Улыбок, пожалуй, в эти дни для него много до невозможности; Леголас, право, не помнит, когда в последний раз ему приходилось лгать столь много и часто, но, к несчастью, нынешнее положение его к тому обязывает: король желает видеть его подле себя счастливым ровно настолько, насколько это может быть возможным для них, а всем остальным, меж тем, необходимо верить в то, что всё было, есть и будет в совершенном порядке и под контролем идеальным. Он сам почти верит – обмануть самого себя всегда так непозволительно легко, и, быть может, чуть смешно.

– Нет, Валар, нет разумеется, – король нехорошо усмехается. – Я всегда представлял для тебя, дитя, более выдающийся конец.

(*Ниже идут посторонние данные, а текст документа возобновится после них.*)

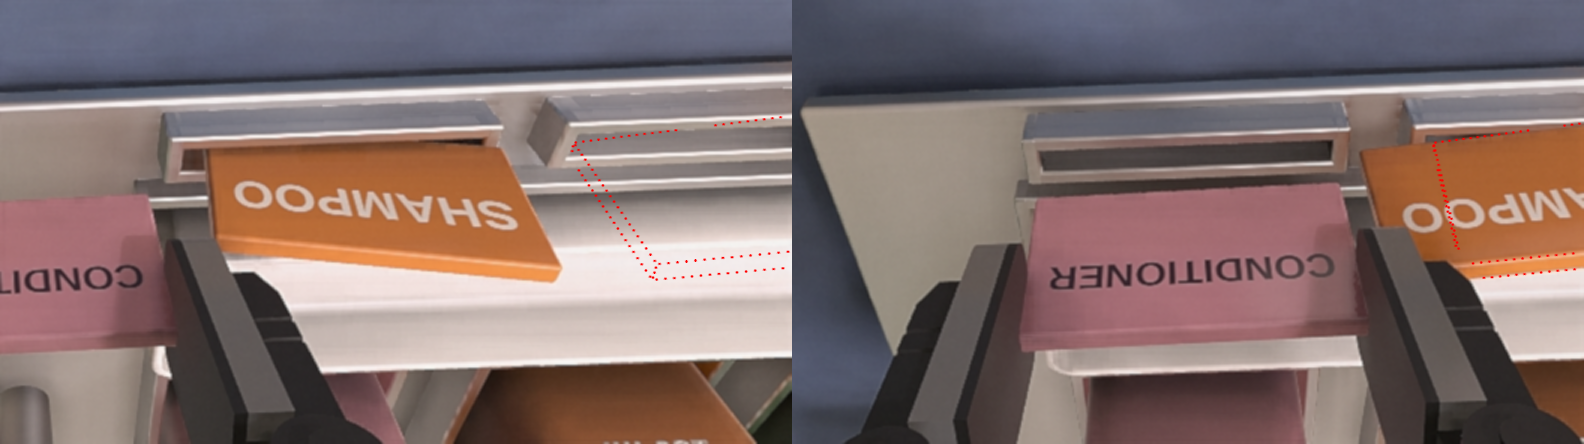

– О, разумеется, – в тон ему говорит Леголас, губы кривя: на душе отчего-то становится грязно и мерзко, словно одними лишь словами своими отец растоптал, уничтожил то ужасно хрупкое, хрустальное и воздушное нечто, что вспыхнуло, рождаясь в нём с первым ядовитым взором короля, да с первыми собственными опрометчиво откровенными словами. – Уж не думал, что и из смерти моей вы захотите устроить красочный спектакль.

«Так всегда было, так всегда будет», – говорит он себе, и в который раз почти верит. Отец обладает над ним властью непозволительно огромной; в том, впрочем, повинен лишь он один, как тот, кто некогда сам эту власть на коленях государю своему преподнёс в бесхитростном, отчаянном порыве.

– И где же, в таком случае, я удостоюсь чести быть похороненным?

На лицо отца ложится ледяная, морозом и старостью расписанная маска короля.

– Подле твоей матери, полагаю. Это было бы символично.

«Твоей матери». Леголас знает, когда и отчего король говорит именно таким образом. «Твоя мать» не всегда меж ними означает то же, что и «моя жена».

«Твоя мать» для Леголаса было почти всегда равносильно «та, в чьей смерти повинен ты, пусть я никогда не скажу тебе об этом, ведь я хороший, Моргот возьми, отец».

Он голову склоняет, опуская глаза: почти смиряется. Могло ли быть иначе, разве ждал он много ответа? Лишь хотел верить, что в самом деле надеется на это – имеет право на нечто столь глупое и бессмысленное, как надежда.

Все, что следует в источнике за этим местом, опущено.